Aguerris par une décennie de bombardements aériens et de frappes aérobalistiques menés par deux grandes coalitions internationales, les Houthis du Yémen veulent frapper un grand coup d’éclat et attendent une opportunité historique pour le faire.
Ils sont déterminés à se battre et à verrouiller, s’il le faut, le détroit stratégique de Bab-al-Mandeb.
Cette décision semble indiquer que le mouvement armé s’attend à de grandes frappes de représailles, probablement de la part d’une coalition menée par les États-Unis ou d’acteurs régionaux, et reflète la dynamique actuelle des conflits à intensité croissante par procuration dans la région.
La réduction des communications et la dispersion des dirigeants pourraient compliquer les opérations de collecte de renseignements et de ciblage militaire par Intelligence Artificielle (IA) menés par les Etats-Unis et Israël contre ce groupe. Il semble que les Houthis suivent l’exemple des Iraniens, qui ont fini par adopter la stratégie de zéro connexion pour tenter d’éviter les frappes de décapitation.
Cette posture de préparation à la longue guerre s’inscrit dans un contexte stratégique plus large.
Le mot d’ordre des Iraniens est de gagner du temps, le temps d’avoir l’arme nucléaire, objet d’efforts intenses sous le feu. Pour Ansar Allah du Yémen, le développement éventuel d’armes nucléaires par l’Iran pourrait bouleverser fondamentalement l’architecture de la sécurité régionale, encourageant Téhéran à renforcer son soutien aux réseaux de soutiens tels que les Houthis du Yémen en leur fournissant davantage de ressources et d’armement de pointe, tout en craignant moins des représailles décisives.
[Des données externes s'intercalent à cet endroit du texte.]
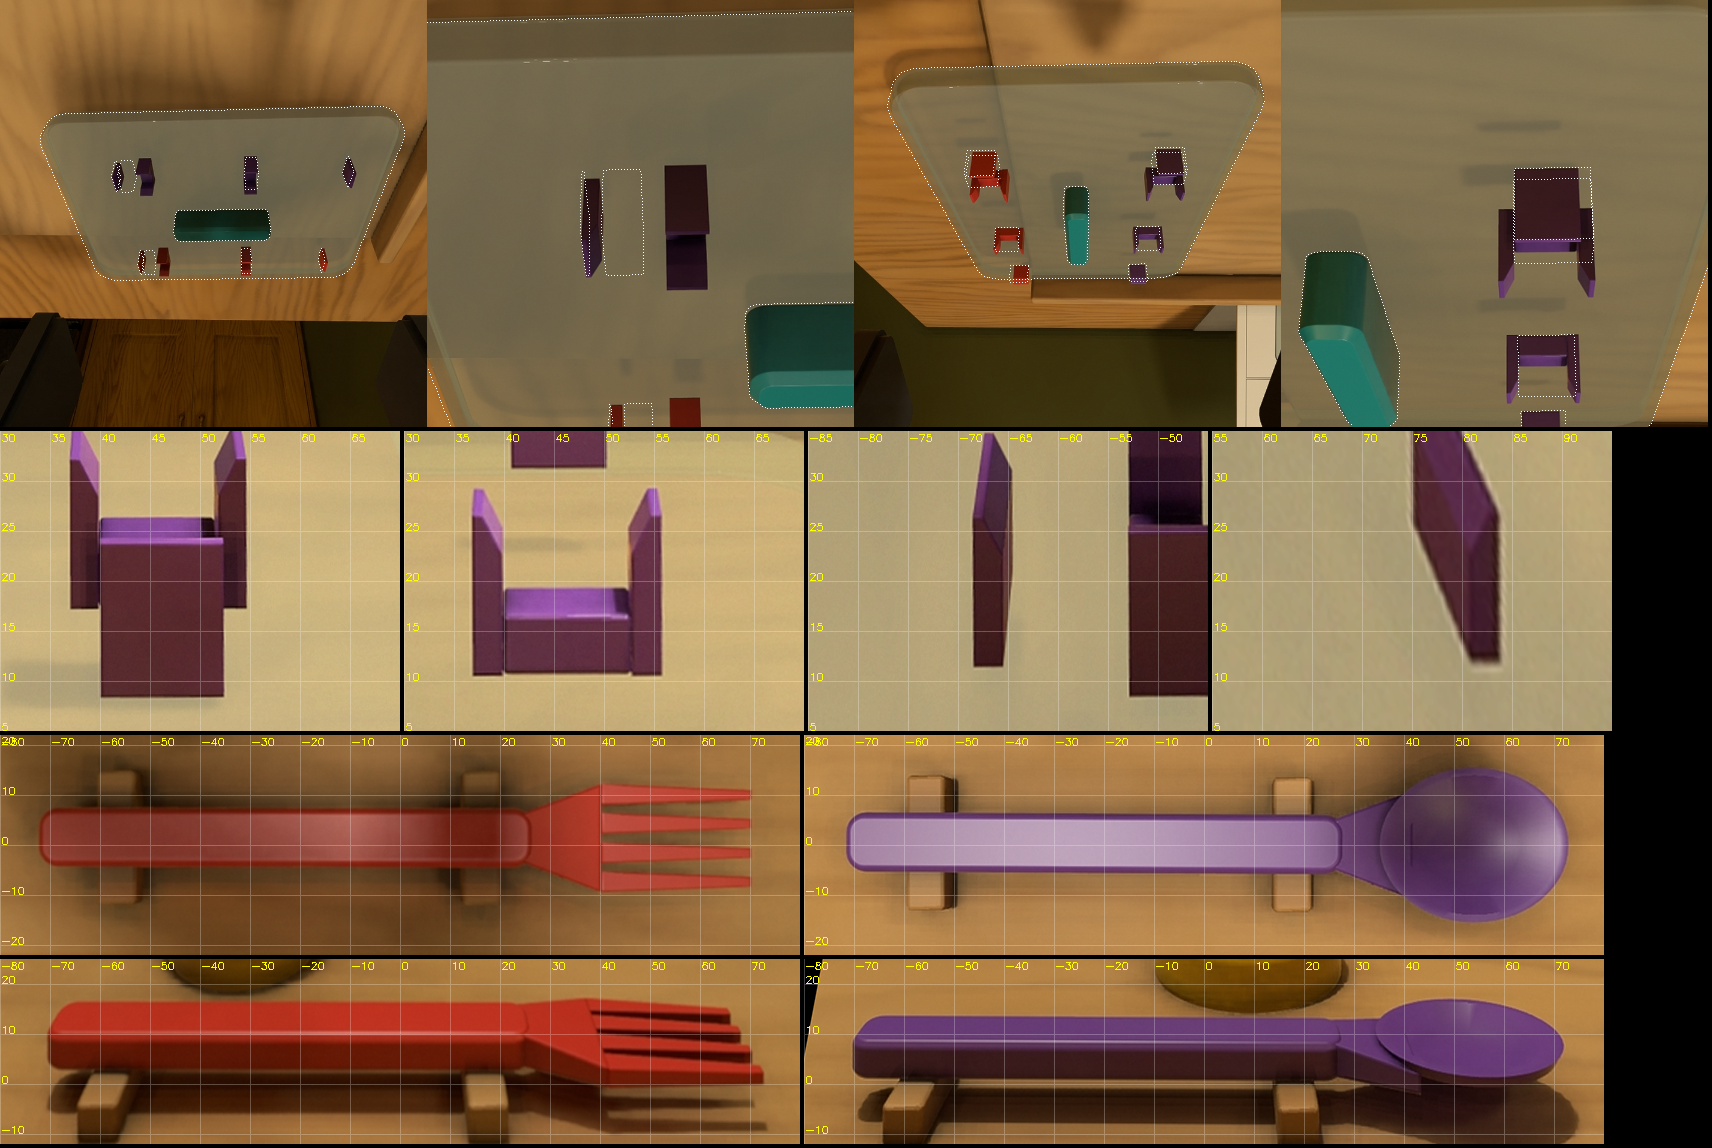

Paradoxalement, Tel-Aviv et Washington ont justifié le déclenchement de la guerre majeure contre l’Iran pour l’empêcher de développer des armes nucléaires mais c’est le résultat inverse qui risque de se produire.
En assassinant le Guide suprême Ali Khameneï, un opposant ferme à la bombe atomique pour des raisons religieuses et personnelles, les États-Unis et Israël ont enclenché un processus qui risquerait d’accélérer la prolifération nucléaire dans la région et d’intensifier les conflits par procuration.